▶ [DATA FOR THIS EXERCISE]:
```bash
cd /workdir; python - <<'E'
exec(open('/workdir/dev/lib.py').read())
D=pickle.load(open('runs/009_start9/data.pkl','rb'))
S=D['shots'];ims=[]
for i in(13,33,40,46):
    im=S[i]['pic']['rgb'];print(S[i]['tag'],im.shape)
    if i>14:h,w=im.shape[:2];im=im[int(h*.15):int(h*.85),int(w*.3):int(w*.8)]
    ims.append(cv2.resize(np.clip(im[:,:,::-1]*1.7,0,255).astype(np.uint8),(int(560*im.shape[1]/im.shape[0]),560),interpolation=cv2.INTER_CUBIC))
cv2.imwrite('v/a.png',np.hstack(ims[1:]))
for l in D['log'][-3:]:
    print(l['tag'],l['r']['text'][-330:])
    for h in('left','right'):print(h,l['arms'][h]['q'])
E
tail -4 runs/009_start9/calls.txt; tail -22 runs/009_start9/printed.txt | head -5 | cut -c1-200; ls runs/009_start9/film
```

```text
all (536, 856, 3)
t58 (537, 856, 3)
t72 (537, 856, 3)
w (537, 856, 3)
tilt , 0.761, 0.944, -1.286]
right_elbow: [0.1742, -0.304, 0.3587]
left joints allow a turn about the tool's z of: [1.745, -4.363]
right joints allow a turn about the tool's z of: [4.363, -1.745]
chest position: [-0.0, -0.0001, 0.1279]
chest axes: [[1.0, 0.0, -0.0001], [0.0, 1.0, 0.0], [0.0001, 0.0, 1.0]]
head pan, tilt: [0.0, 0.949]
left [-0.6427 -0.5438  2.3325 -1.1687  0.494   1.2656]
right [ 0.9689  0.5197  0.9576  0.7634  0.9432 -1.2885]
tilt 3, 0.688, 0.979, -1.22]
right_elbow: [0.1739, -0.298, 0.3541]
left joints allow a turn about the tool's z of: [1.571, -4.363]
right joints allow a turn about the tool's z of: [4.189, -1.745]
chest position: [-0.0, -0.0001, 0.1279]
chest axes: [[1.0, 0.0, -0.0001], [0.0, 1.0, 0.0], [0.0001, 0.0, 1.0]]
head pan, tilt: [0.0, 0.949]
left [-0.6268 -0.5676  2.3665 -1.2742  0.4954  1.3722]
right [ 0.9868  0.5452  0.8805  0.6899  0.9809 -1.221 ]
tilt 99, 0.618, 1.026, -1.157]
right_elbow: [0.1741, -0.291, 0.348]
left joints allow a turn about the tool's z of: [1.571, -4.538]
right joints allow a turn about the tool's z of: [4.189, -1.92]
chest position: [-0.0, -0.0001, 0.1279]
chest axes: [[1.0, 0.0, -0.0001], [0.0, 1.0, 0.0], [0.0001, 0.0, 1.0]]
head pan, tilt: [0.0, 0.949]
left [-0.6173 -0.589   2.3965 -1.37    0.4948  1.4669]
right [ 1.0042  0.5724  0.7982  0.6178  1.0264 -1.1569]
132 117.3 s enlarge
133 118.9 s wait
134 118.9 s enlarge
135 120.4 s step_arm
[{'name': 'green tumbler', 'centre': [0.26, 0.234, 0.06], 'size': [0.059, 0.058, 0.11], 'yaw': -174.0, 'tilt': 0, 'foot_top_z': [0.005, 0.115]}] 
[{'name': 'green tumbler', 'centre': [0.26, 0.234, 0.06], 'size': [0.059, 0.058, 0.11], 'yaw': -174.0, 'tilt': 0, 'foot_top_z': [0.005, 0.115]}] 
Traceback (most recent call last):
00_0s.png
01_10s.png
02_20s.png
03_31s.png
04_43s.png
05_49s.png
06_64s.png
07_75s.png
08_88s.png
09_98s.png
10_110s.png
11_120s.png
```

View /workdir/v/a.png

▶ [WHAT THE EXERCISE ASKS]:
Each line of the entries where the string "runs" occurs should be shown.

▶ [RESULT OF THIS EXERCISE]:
D=pickle.load(open('runs/009_start9/data.pkl','rb'))
tail -4 runs/009_start9/calls.txt; tail -22 runs/009_start9/printed.txt | head -5 | cut -c1-200; ls runs/009_start9/film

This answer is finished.